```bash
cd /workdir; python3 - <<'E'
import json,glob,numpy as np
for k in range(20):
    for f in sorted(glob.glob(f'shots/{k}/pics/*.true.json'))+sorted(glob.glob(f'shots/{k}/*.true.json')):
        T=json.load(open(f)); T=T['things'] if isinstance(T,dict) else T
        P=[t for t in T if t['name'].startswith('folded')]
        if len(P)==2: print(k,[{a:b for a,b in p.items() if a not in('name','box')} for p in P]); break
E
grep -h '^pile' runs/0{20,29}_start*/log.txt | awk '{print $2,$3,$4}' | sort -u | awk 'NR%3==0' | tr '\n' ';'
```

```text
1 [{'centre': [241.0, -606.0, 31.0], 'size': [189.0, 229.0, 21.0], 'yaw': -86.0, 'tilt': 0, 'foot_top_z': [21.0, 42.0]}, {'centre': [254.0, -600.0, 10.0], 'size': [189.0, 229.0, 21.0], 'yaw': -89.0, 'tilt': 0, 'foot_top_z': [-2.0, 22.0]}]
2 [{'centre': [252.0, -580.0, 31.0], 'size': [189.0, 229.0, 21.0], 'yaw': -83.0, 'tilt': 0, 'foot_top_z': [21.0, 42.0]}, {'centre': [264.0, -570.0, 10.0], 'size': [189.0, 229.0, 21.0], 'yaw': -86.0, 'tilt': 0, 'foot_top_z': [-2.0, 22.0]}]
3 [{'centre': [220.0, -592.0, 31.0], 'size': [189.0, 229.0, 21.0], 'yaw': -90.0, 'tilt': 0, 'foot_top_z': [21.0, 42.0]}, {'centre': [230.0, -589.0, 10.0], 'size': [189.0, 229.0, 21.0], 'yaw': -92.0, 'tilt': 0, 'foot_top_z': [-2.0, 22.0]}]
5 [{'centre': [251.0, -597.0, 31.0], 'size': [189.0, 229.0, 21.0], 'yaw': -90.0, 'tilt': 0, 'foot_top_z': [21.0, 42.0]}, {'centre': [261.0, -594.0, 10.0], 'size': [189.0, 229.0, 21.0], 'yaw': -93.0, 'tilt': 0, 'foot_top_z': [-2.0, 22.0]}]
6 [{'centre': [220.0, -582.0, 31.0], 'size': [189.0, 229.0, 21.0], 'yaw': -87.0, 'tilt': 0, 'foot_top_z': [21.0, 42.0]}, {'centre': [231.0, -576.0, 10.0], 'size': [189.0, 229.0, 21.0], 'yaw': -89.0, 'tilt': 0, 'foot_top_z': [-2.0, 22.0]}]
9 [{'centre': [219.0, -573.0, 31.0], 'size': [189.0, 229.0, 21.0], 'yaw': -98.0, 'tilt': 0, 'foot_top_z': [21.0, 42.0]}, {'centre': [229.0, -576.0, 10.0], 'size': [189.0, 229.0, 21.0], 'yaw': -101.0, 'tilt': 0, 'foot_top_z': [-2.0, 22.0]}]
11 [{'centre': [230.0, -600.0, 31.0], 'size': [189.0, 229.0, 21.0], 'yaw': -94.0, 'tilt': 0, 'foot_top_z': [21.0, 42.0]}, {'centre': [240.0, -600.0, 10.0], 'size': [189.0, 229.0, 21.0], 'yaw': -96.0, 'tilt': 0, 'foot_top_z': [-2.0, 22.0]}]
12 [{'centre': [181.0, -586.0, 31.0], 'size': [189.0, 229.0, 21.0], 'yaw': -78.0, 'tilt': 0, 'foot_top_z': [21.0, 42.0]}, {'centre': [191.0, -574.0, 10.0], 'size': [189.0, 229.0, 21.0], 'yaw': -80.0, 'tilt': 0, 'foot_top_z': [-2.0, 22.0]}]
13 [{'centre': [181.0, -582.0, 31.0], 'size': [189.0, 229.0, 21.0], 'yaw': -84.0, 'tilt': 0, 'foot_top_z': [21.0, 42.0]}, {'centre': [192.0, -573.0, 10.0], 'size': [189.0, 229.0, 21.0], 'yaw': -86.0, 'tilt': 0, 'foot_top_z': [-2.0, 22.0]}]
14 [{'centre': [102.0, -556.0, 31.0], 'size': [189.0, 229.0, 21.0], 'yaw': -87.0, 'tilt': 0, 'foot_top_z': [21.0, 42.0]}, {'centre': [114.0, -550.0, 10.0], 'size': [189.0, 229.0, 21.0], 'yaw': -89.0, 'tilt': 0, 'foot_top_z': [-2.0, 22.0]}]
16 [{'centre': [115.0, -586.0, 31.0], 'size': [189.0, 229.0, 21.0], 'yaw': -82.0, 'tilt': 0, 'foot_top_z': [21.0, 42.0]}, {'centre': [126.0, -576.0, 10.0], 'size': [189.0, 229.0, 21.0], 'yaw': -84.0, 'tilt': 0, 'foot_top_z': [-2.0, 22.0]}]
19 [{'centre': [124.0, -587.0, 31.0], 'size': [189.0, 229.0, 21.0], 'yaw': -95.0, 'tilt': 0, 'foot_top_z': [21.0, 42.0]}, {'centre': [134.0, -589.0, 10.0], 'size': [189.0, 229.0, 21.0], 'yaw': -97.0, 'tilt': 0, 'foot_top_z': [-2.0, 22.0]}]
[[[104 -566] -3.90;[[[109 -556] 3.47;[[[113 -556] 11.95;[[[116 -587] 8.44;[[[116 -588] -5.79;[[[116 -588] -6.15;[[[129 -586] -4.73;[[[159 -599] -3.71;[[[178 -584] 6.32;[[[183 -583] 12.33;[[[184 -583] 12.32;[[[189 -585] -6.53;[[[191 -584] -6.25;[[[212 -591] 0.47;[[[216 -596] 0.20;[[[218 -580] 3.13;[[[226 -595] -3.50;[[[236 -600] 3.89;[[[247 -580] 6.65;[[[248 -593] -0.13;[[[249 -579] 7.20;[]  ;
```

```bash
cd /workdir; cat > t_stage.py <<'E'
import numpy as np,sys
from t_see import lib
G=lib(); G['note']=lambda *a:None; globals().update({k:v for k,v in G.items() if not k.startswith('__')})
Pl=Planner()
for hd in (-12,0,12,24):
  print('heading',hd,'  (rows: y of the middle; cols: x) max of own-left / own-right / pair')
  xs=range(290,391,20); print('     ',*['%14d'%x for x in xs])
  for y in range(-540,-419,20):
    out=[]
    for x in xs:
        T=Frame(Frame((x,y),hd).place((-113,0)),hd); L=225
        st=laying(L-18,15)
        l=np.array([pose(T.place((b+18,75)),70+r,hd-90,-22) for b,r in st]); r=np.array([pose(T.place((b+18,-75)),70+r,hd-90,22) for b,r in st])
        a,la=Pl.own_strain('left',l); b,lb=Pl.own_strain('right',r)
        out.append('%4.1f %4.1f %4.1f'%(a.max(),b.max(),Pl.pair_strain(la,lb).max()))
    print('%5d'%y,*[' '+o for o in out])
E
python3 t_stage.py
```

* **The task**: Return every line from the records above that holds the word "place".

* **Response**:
        T=Frame(Frame((x,y),hd).place((-113,0)),hd); L=225
        l=np.array([pose(T.place((b+18,75)),70+r,hd-90,-22) for b,r in st]); r=np.array([pose(T.place((b+18,-75)),70+r,hd-90,22) for b,r in st])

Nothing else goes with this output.